Media experts have a way of predicting or at least forecasting what’s to come. Inevitably, this leads to the question: “What  will change in the next five years?” My answer is, “Not much.” And this is received with a mix of curiosity and some suspicion. Allow me to explain: we will not witness a massive shift from typewriters to computers like we did in the ’90s; we won’t be washed over by the wave of e-mails that made us ditch our fax machines; we won’t even witness another social media burst like the one sparked by Facebook in 2007. All of this was built on the back of real innovation. While web and mobile marketing will continue to flourish and we will witness a lot of flashy gadgets and charmed contraptions, most of them will be short-lived.

Our problem – as consumers and marketers – is that we attach too much importance to enormous, flashy or loud consequences. Anything noiseless or unseen gets demoted in our minds. Our brains picture extraordinary outcomes more readily than ordinary ones. If something is repeated often enough, it gets stored in our heads and we start to believe it, even if not true. We overestimate the risk of being a victim of a plane crash and underestimate the risk of dying from diabetes, smoking or depression (killer apps). We think dramatically, not quantitatively.

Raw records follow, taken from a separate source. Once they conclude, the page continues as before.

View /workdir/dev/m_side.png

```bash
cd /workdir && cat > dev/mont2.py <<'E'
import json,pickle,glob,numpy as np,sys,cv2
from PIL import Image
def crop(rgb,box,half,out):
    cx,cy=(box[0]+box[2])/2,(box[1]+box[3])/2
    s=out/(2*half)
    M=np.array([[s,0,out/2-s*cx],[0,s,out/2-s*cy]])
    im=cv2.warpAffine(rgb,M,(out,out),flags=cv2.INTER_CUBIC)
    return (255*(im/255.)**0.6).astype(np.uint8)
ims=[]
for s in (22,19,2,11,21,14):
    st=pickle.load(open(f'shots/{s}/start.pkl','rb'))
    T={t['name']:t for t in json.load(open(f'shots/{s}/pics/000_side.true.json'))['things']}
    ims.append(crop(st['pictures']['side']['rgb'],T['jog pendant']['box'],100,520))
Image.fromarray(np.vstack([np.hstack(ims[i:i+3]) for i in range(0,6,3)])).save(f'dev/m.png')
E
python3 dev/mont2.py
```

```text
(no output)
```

Real innovation, on the other hand – such as TV or radio – has survived for almost 76 years now and is not going away any time soon. For instance, in the US, free-to-air (FTA) TV still reaches a majority of the population. A key demographic that has inspired a sense of caution – and even enigma – among marketers, traditional TV advertisers and media planning and buying experts are the 18 to 24-year-olds, who consume FTA TV for 2.2 hours every day. Cable TV is healthy too, but dropping in favor of online streaming services such as Netflix, although they remain niche.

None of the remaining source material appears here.